Das Leben operiert dezentral, das heißt in Netzen von vielfältigen Beziehungen ohne hierarchischen Mittelpunkt; unser Zivilisationsentwurf drängt dagegen immer mehr zur Zentralisierung und Vereinheitlichung hin.
Das Leben bezieht seine Anstöße zur Weiterentwicklung aus Fehl schlagen, ja aus Katastrophen, nach dem Versuch- und Irrtum-Verfahren - während wir (besonders bei Anwendung hochkomplizierter Technologien) auf Risiko-Ausschaltung durch redundante Sicherungen bestehen müssen.
Leben verläuft in Regelkreisen, welche die merkwürdigsten Zweit-, Dritt- und weiteren Folgen ebenso hervorrufen wie verarbeiten - während wir, um den Fortschritt weitertragen zu können, Probleme isolieren und monokausal behandeln müssen.
Mit diesen Methoden nun hat es das Leben geschafft, das bisher einzig bekannte System zu sein, in dem die Entropie, also der Prozeß der Umwandlung aller Energie und aller Ordnungs- bzw. Informationssysteme in immer weniger nützliche Formen wenn nicht aufgehoben, so doch suspendiert erscheint.

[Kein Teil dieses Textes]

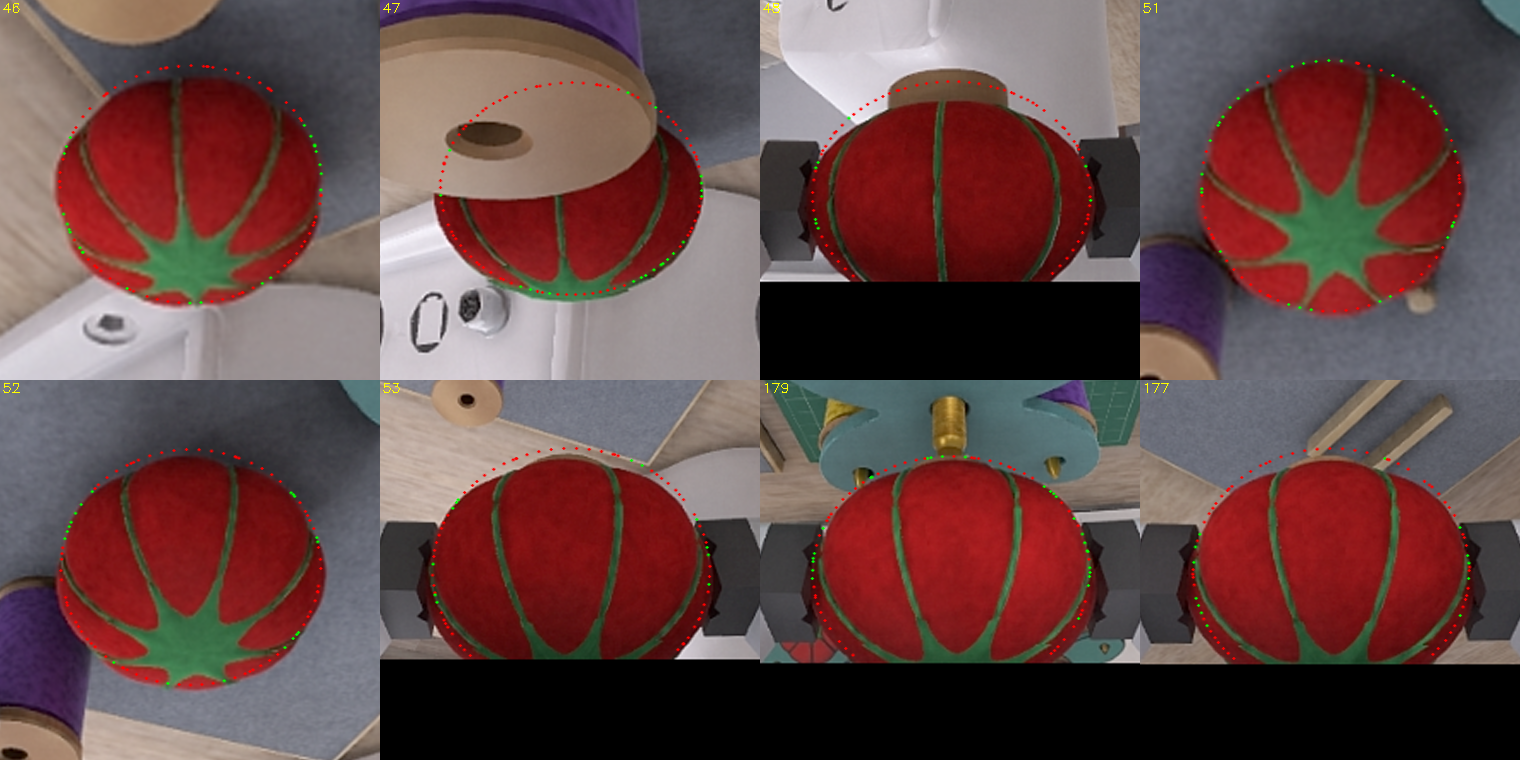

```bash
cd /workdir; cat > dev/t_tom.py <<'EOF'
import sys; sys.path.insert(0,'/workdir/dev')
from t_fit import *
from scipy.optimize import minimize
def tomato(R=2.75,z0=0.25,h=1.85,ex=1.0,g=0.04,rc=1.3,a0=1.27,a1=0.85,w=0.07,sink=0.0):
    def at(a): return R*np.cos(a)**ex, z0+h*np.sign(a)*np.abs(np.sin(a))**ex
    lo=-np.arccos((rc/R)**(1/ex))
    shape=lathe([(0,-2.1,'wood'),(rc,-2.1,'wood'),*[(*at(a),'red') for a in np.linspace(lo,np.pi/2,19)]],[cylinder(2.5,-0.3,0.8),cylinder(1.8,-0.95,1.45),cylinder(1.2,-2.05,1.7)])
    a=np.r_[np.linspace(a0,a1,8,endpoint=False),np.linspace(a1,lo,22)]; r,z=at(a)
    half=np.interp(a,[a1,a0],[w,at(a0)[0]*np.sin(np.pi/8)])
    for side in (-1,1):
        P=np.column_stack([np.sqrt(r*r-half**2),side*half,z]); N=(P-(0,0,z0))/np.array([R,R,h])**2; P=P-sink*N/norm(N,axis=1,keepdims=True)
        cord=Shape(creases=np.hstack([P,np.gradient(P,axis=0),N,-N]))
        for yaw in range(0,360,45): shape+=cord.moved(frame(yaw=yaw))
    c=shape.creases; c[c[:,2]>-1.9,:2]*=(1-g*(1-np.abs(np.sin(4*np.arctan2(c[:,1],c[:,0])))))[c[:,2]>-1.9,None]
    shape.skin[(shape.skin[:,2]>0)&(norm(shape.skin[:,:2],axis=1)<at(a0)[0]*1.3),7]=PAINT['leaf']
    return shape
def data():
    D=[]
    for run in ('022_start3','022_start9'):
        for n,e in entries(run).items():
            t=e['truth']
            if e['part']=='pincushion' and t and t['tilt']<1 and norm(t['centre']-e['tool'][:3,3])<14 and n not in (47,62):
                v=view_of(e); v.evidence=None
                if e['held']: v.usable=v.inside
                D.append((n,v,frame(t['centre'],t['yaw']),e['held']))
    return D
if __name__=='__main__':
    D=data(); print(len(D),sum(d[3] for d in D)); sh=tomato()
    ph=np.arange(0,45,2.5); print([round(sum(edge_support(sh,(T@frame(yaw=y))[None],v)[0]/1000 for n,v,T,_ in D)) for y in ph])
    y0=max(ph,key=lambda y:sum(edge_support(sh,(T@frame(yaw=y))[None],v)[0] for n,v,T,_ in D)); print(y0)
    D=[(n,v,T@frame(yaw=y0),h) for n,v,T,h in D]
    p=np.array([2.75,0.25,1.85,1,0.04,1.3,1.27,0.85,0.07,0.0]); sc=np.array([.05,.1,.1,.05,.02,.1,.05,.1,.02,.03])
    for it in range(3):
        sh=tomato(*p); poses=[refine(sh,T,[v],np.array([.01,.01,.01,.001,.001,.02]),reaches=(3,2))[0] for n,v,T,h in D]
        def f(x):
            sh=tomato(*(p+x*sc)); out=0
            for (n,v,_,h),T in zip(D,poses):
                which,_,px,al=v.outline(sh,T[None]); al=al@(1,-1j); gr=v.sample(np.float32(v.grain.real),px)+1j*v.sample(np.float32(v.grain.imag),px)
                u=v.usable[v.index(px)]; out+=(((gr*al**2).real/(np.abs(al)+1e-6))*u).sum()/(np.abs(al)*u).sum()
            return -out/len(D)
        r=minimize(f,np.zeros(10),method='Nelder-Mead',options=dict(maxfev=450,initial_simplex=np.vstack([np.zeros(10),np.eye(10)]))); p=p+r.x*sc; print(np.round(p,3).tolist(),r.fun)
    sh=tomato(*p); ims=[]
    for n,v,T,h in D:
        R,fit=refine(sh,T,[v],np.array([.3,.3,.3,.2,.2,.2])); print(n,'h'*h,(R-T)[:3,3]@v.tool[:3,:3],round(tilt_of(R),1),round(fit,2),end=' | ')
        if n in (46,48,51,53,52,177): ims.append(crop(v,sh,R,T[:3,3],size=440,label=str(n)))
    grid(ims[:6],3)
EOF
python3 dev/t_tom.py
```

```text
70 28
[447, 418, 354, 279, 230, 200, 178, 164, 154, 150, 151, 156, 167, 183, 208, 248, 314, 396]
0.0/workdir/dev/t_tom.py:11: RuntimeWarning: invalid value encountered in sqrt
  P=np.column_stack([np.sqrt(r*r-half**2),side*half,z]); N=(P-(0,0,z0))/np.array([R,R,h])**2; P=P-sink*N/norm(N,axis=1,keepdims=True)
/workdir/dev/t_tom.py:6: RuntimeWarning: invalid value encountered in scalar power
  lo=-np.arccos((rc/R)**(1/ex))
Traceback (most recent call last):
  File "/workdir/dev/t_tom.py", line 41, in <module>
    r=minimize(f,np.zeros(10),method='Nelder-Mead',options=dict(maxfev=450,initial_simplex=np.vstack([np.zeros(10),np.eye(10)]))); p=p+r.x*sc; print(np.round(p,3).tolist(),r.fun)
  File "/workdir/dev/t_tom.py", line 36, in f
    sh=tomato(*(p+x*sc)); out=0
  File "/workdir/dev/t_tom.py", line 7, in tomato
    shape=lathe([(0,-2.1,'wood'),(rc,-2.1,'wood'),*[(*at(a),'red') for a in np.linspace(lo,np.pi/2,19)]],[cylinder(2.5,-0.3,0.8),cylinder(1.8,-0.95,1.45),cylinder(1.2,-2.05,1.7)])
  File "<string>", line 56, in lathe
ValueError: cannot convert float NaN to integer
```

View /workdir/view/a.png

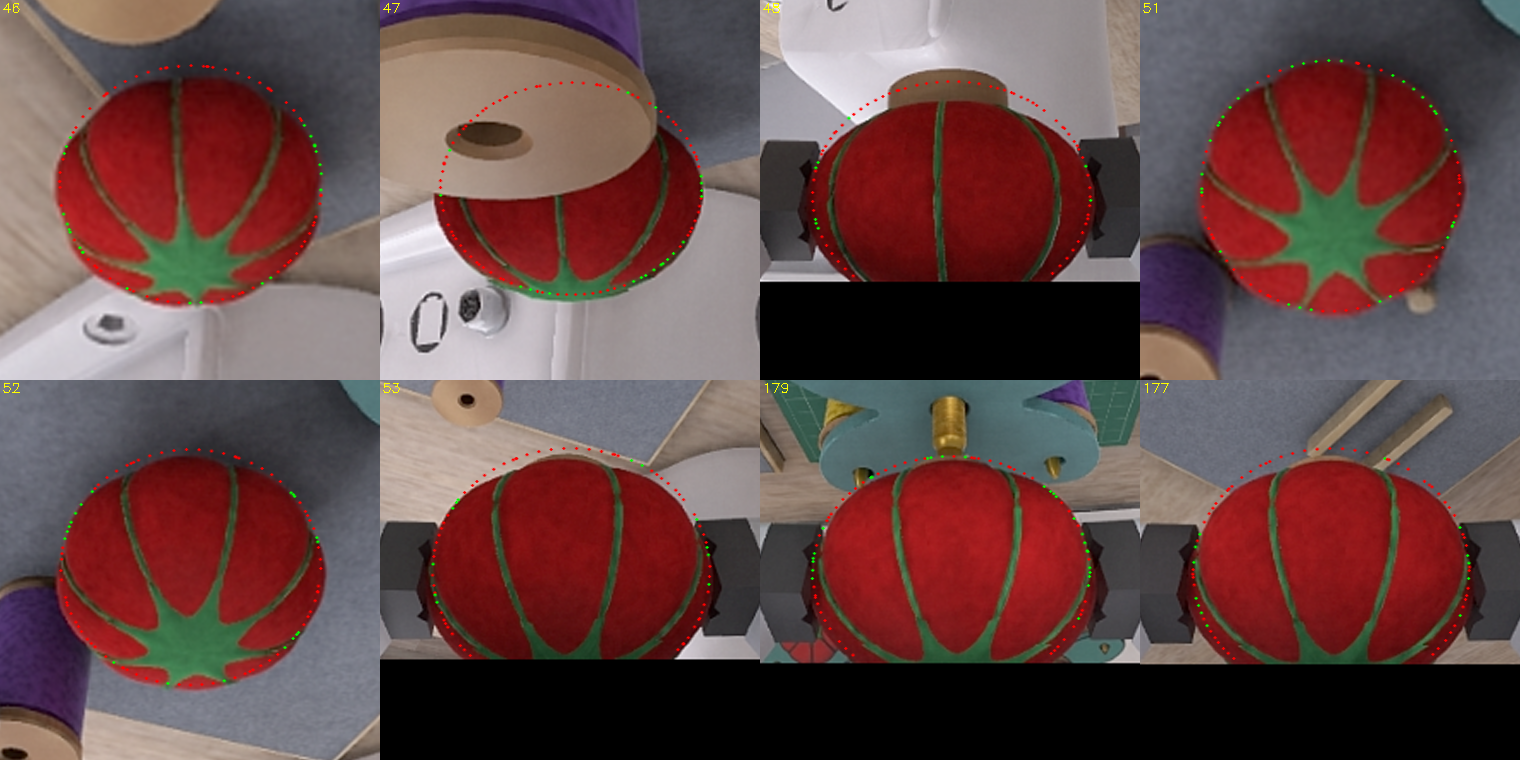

Und da dieses System über ein laufendes Energie-Einkommen in Form der ständig einströmenden Sonnenenergie verfügt, erreicht es wenigstens in der Praxis die Wirksamkeit eines Perpetuum Mobile zweiten Grades - also einer Maschine, die sich nicht nur selbst endlos mit Energie versorgt, sondern dabei auch noch Arbeit leistet, ja fähig ist, Energie zu speichern. (Dies ist der Anschein der Neg-Entropie, von der wir sprachen.)
Damit gelangen wir an die Kernfrage, in die uns das Thema hineinzwingt.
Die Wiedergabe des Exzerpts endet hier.